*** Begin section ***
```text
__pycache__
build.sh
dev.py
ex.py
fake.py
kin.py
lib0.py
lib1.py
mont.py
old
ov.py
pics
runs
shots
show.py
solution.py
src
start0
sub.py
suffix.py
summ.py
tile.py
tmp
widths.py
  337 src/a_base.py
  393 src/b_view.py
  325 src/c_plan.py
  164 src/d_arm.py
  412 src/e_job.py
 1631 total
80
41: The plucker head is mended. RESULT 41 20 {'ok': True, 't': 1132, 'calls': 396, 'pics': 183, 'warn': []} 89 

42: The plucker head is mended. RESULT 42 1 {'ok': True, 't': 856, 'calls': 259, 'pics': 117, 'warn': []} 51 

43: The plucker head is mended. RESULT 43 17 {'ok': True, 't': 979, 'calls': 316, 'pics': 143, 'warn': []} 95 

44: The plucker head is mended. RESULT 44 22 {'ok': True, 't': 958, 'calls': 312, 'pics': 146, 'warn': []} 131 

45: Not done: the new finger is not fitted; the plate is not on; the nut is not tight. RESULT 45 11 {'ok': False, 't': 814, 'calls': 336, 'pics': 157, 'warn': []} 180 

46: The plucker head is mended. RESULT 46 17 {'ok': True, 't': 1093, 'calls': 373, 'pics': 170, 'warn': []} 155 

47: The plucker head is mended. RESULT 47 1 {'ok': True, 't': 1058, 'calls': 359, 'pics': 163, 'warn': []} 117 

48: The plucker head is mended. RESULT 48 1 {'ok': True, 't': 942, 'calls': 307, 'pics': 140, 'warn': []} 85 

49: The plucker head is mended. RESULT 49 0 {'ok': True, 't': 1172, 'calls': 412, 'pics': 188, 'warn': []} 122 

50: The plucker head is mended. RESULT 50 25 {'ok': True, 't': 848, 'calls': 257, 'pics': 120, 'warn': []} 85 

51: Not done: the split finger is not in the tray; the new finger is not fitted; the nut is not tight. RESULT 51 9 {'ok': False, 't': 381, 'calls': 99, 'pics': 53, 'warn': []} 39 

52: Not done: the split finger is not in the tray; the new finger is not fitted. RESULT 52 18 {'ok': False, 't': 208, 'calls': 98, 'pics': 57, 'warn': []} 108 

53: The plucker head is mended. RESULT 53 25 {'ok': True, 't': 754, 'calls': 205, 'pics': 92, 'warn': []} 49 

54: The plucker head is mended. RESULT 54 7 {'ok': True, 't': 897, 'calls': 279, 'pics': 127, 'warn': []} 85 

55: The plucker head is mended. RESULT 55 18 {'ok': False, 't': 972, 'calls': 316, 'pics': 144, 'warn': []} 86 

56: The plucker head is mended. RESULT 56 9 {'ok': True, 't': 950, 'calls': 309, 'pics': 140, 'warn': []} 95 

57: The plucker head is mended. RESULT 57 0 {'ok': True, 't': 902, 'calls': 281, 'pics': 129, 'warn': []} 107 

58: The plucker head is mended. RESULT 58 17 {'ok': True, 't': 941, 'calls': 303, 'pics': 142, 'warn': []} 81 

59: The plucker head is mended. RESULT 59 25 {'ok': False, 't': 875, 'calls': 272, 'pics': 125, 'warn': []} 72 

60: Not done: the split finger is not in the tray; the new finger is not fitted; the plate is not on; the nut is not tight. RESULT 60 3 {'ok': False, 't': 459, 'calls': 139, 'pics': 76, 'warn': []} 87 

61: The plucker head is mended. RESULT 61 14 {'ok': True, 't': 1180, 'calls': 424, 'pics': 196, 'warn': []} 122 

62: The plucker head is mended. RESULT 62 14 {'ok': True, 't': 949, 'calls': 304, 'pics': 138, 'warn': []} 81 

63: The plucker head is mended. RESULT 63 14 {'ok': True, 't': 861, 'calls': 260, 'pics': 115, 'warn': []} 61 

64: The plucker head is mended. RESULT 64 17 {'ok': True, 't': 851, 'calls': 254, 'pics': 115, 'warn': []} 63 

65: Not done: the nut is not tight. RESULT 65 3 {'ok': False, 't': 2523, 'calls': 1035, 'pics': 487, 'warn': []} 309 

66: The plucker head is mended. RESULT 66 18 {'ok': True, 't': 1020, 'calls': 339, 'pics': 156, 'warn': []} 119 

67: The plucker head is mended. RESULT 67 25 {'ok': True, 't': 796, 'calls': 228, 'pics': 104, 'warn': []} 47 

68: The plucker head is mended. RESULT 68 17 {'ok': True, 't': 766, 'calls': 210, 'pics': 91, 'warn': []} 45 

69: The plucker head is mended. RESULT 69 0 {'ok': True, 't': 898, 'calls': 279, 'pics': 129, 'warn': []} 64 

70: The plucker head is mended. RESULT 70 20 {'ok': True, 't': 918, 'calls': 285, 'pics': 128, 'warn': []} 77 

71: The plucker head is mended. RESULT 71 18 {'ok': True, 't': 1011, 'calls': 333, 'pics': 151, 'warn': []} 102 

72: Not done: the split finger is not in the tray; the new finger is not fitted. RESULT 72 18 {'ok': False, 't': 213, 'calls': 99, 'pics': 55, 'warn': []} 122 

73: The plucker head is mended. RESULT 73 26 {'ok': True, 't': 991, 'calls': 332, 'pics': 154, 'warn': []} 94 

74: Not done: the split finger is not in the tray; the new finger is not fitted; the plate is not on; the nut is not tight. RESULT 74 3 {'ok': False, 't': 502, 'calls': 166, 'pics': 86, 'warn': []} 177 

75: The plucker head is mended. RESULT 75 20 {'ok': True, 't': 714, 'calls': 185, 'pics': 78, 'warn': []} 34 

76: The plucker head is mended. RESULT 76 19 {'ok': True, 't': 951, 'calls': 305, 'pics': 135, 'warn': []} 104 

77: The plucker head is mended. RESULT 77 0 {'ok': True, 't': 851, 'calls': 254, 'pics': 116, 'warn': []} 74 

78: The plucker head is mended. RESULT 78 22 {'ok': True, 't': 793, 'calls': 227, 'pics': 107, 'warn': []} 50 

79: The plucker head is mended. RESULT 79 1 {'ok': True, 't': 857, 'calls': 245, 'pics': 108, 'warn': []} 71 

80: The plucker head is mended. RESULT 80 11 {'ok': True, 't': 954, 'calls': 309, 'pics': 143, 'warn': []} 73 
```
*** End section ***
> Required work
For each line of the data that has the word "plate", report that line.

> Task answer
45: Not done: the new finger is not fitted; the plate is not on; the nut is not tight. RESULT 45 11 {'ok': False, 't': 814, 'calls': 336, 'pics': 157, 'warn': []} 180 
60: Not done: the split finger is not in the tray; the new finger is not fitted; the plate is not on; the nut is not tight. RESULT 60 3 {'ok': False, 't': 459, 'calls': 139, 'pics': 76, 'warn': []} 87 
74: Not done: the split finger is not in the tray; the new finger is not fitted; the plate is not on; the nut is not tight. RESULT 74 3 {'ok': False, 't': 502, 'calls': 166, 'pics': 86, 'warn': []} 177 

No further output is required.